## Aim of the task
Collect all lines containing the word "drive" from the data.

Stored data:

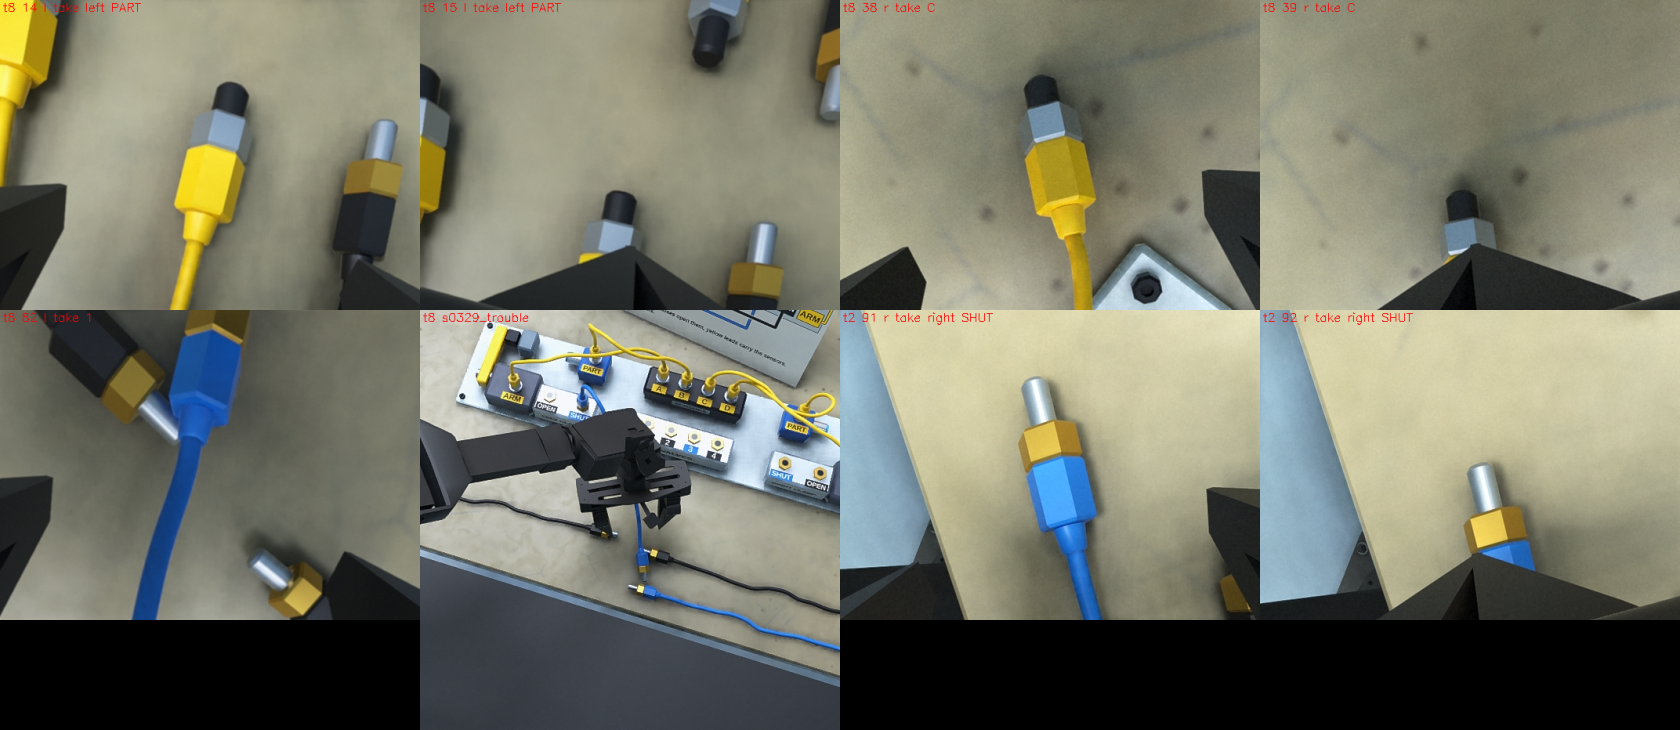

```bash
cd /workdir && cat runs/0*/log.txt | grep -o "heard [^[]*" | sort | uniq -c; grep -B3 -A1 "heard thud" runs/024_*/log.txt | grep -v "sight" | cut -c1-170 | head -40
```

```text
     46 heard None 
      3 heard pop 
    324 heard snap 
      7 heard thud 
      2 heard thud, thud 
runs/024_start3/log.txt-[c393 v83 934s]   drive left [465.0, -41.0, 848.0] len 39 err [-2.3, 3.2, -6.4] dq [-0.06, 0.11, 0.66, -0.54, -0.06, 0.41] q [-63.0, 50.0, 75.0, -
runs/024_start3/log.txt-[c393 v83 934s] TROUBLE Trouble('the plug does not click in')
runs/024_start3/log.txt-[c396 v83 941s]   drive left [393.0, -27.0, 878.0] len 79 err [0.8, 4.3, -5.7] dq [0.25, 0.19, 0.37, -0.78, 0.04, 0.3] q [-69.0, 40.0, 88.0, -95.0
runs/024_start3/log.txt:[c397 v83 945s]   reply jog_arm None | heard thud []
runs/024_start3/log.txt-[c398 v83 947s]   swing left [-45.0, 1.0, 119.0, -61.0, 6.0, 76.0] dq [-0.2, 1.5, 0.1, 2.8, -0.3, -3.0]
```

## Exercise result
runs/024_start3/log.txt-[c393 v83 934s]   drive left [465.0, -41.0, 848.0] len 39 err [-2.3, 3.2, -6.4] dq [-0.06, 0.11, 0.66, -0.54, -0.06, 0.41] q [-63.0, 50.0, 75.0, -
runs/024_start3/log.txt-[c396 v83 941s]   drive left [393.0, -27.0, 878.0] len 79 err [0.8, 4.3, -5.7] dq [0.25, 0.19, 0.37, -0.78, 0.04, 0.3] q [-69.0, 40.0, 88.0, -95.0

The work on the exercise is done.